No Brasil, após o advento da República, final do século XIX, as cidades passam por
intensas transformações. O fluxo migratório do campo para cidade e de cidade para cidade, as
mudanças demográficas e sociais, o surgimento de novas cidades, o povoamento do espaço
urbano, a construção de habitações de maneira desordenada, as epidemias etc., criam a
necessidade de modernização, leia-se organização e controle demográfico-político-social,
dessas cidades. Precisava-se organizar o espaço público e o privado. Assim, seguindo o
modelo parisiense de gestão do espaço público, onde se separava os pobres e miseráveis da
elite burguesa, o Brasil, crente neste modelo, coloca-o em prática em nossas cidades, tendo o
Rio de Janeiro como local dessa primeira experiência. O objetivo do Estado nesse momento
era
(...) estabelecer a caracterização dos espaços de abrangência pública, reservada à
circulação e lazer controlado, e daqueles privados, reservados à pratica da
intimidade institucionalizada pelos códigos de comportamentos específicos e
rígidos a serem mantidos e promovidos preferencialmente pela família nuclear. A
uma ordem estipulada pelos gestores do Estado para as ruas – públicas – devia
corresponder outra destinada às casas – privadas. (MARINS, 1998, p.136).
As epidemias e endemias de cólera, febre amarela, malaria, varíola, tuberculose, a
peste bubônica, decorrentes das péssimas condições de saúde das populações e dos espaços
habitados aumentavam o controle médico sanitário. Destruíam-se as casas das populações
pobres, consideradas como foco das doenças, com o intuito de excluir do espaço urbano essa
população que ameaçava a ordem social.
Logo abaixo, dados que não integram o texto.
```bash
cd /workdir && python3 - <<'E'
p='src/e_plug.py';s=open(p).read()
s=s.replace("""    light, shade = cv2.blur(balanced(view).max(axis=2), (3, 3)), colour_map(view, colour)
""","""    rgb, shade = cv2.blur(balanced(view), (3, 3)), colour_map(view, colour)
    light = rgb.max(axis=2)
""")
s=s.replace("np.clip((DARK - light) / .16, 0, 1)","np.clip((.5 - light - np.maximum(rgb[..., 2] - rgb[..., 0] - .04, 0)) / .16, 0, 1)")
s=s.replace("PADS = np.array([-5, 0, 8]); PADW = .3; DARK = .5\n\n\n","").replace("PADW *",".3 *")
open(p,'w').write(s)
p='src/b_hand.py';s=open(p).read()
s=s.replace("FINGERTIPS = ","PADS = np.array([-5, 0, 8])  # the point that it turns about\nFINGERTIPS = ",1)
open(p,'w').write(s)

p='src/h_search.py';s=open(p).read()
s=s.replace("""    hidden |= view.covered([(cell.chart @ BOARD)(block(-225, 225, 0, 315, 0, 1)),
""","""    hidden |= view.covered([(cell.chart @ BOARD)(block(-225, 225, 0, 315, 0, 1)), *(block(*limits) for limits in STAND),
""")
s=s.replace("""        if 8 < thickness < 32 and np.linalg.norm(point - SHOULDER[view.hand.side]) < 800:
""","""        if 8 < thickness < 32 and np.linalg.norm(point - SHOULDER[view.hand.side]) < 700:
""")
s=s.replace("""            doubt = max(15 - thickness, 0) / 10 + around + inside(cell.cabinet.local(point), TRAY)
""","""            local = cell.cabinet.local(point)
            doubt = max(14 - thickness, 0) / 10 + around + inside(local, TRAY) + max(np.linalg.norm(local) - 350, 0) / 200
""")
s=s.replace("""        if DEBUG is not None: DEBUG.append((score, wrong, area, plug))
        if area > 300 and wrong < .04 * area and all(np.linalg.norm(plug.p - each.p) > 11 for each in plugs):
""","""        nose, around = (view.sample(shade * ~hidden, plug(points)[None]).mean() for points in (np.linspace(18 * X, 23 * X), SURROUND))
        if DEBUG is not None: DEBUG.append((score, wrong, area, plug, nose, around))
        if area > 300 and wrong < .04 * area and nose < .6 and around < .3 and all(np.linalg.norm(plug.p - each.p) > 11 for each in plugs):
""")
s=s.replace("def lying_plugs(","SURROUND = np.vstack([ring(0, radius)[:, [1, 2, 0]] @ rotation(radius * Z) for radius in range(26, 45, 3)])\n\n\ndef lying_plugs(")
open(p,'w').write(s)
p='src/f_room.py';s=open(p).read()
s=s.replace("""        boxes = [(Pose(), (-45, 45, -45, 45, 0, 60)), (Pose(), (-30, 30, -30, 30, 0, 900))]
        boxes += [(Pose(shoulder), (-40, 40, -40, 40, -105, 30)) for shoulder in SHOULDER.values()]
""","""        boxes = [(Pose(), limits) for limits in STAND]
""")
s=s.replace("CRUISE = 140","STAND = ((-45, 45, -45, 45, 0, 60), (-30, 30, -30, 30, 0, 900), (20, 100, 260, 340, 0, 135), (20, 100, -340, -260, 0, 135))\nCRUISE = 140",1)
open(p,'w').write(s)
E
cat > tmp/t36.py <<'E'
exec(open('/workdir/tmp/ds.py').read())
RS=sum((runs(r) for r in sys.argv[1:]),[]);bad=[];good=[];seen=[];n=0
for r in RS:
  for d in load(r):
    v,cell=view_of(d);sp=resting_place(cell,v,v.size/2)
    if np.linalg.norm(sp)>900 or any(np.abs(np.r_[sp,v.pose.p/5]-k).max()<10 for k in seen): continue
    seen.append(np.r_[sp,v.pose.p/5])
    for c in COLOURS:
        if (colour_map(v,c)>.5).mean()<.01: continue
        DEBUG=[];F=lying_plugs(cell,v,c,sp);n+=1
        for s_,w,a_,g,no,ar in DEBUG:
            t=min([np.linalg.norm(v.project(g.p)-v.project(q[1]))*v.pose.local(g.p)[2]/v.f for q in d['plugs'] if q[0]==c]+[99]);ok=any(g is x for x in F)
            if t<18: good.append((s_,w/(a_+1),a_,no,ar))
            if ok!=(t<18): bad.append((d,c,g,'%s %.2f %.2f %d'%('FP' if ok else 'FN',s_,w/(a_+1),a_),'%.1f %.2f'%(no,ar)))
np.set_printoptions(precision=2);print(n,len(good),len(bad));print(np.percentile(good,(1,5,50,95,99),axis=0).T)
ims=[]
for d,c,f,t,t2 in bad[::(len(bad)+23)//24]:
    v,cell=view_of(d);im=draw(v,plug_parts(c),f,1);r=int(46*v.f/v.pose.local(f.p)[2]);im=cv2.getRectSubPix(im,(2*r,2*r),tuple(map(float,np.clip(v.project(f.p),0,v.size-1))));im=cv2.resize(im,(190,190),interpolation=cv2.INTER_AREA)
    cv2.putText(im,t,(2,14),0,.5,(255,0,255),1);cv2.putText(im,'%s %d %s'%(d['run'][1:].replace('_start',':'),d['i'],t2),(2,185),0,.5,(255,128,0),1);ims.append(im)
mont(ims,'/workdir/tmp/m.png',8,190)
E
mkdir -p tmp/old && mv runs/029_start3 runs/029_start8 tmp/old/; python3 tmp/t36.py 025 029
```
O que não se mostra uma estratégia eficaz, pois
começa a construção das favelas. Como resposta da população excluída, temos em 1904, a
Revolta da Vacina diante da obrigatoriedade da vacinação contra a varíola. Invade-se as casas
das famílias na busca de doentes, na profilaxia dos espaços públicos e privados. (ibid)
A medicina social brasileira, por meio das políticas higienistas, invadiu a família,
criando um estado de dependência e impondo regras e normas não só relativas à higiene mas
também à moral, ao físico, ao sexual e ao intelectual, com o objetivo de que as famílias
“cultivassem o gosto pela saúde, exterminando assim, a desordem higiênica, dos velhos
hábitos coloniais” (COSTA, 1979, p. 12). Ela se impôs como técnica de regulação do contato
entre indivíduos e família com a cidade e o Estado.